Senate to vote on changesto calendar

Plan adds 'Fruesday,' eliminates Saturday finals, day of Fall Break

After more than five years in the planning stages, Ball State University could be steps away from eliminating Saturday finals from the 2006-07 academic calendar. The University Senate is scheduled to vote on the proposal Thursday at its 4 p.m. meeting in Cooper Nursing Building, room 160.

If approved, it will need final approval by President Jo Ann Gora and Interim Provost Deborah Balogh to go into effect.

The plan eliminates Saturday finals and a day of Fall Break and allows for a "Fruesday," where students would attend Friday classes on the Tuesday before Thanksgiving Break. The extra Friday classes are needed to maintain an equal number of days spent in class for each day of the week.

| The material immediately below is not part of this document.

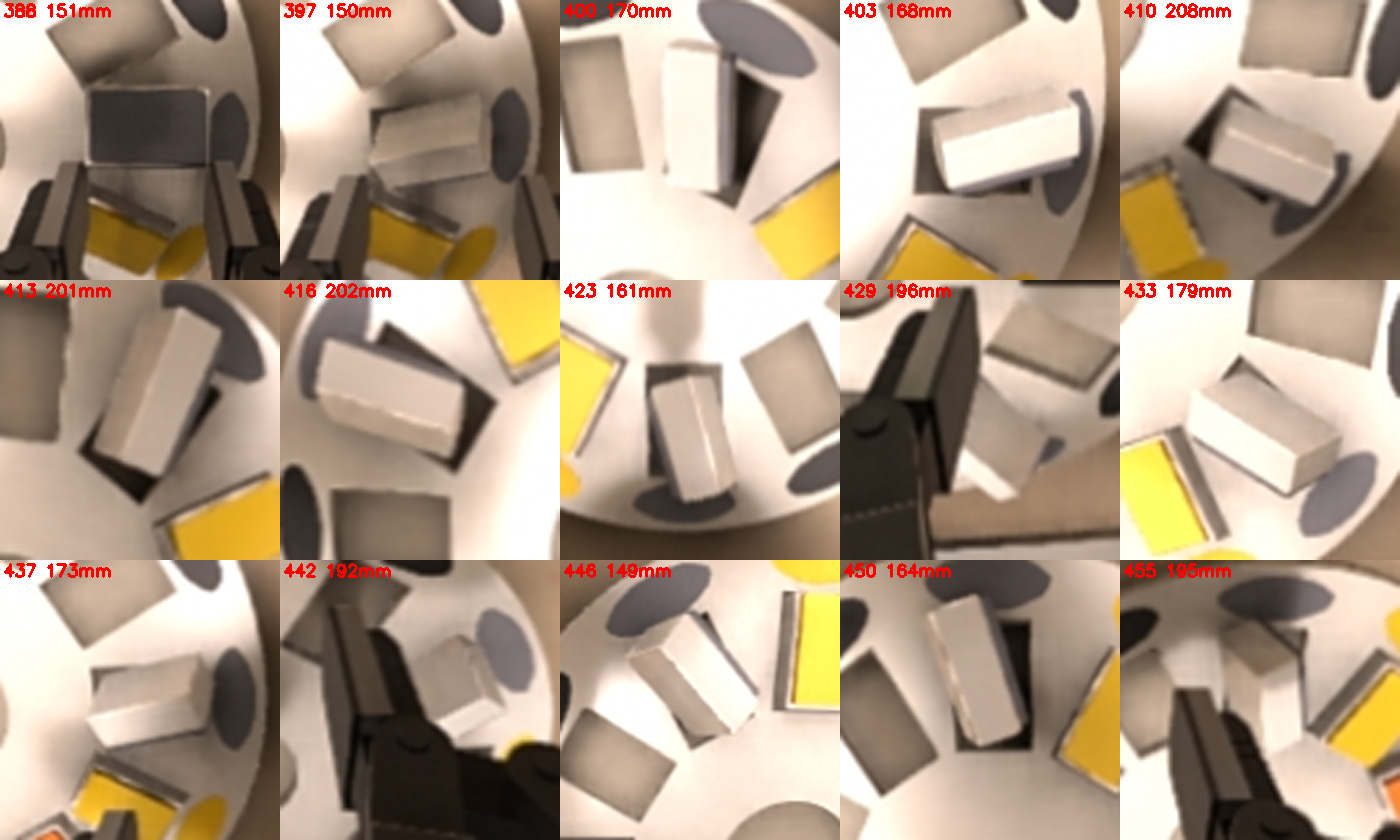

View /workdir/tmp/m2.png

"This is the one that, to the best of my knowledge, the president, provost, students and faculty are all on board," Bruce Hozeski, chairman of University Senate, said. "The difficulty with this type of thing is every individual can find a different way to do it. This is one that will work and I think is this one we should do."

Legislation recommending the removal of Saturday finals appeared in Student Government Association Student Senate in 2001 and was approved unanimously. Since then, several forms of the proposal have worked through both Student and University senates.

This is a compromise, former SGA president Steve Geraci said. It prevents the administration from completely getting rid of Fall Break.

"That's something people just don't understand," he said. "This is not about losing a day of Fall Break, this is about saving a day of Fall Break."

As one of Team Us' platform issues, the former executives pushed the calendar issue from their first week in office until the end of the term. Gora and Balogh helped create this proposal, Geraci said.

Current SGA President Asher Lisec also supports the plan and said she would vote for it at the University Senate meeting.

"If Saturday finals were not taken care of, Fall Break would not exist," she said. "I believe we should try something and if it works, great, and if not, we should try something else."

Despite some debate and controversy, the plan for the calendar passed through both the Undergraduate Education Committee and the Faculty Council with a strong majority vote, Hozeski said. Geraci said this was the best compromise and should be tried.

"To throw this out or supplement it with a different plan at this stage is really an inappropriate course of action," Geraci said. "All we are proposing is we try this for a year."